Max Song (Ayasdi): We all know that software is eating the world. But anywhere that software is eating the world, it is also pooping data. Everywhere software is eating the world, in 2 or 3 years there is a lot of data to be analyzed.
A lot of current algorithms were invented in the 1980s; we have to come up with new math to do new things with the data we’re collecting. At Ayasdi we have to invent new math to do what we are trying to do. That’s another direction the industry is headed.
Attendee: A lot of job descriptions seem to require a PhD. How can I overcome biases against applicants who don’t have graduate degrees?
Anuranjita Tewary (Intuit): Intuit has a rotational development program for undergraduates coming straight out of college. They rotate at different teams to learn how things work, get more context, then they start narrowing onto something specific.
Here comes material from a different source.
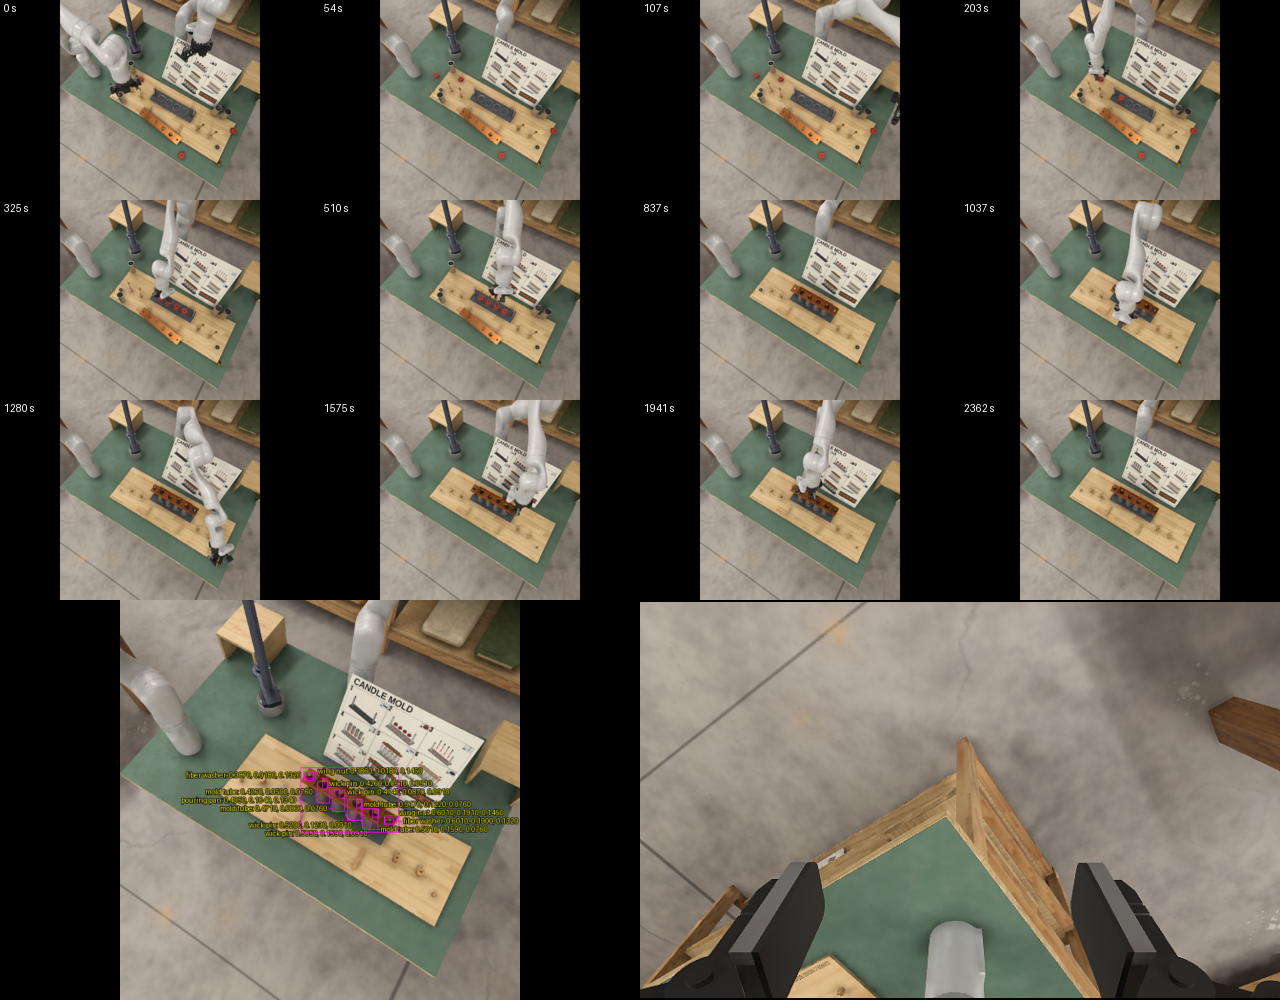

We do hire undergraduates, but it does take more training.
Eldar Sadikov (Jetlore): If someone has done a great side project or addressed a problem and applied something really cool they haven’t seen before, that makes the applicant stand out. It’s about what you’ve done, not just the fact that you’re an undergraduate.
Attendee: Recommendations for someone interested in building mathematical models? Do we need to know things like social behavior (not taught in math/physics)? Should we take a social class or other classes outside our field?
Anuranjita Tewary (Intuit): I highly recommend it, as it is a good way to learn about things that make a great impact.
Max Song (Ayasdi): We should do lots of math and physics (mental machinery), then do something completely enigmatic (acting, poetry). All of us are trying to model human behavior, so it’s important to understand what is signal vs noise. We need good priors, and we need to understand people. Yes, be divergent; you’re more interesting and more diverse and will bring more to your projects/companies.
Attendee: Do you recommend working at a big company or at a startup? If startup, where do you get big data? (big data comes from big companies)
Eldar Sadikov (Jetlore): when starting a startup, you always start from the problem. You can’t build a data startup thinking “i want to build a data startup”. Instead, you need to think of a domain and a problem to solve, then hopefully the solution is data intensive.
Moderator: thanks everyone. Now we will go to the next session — small group discussions.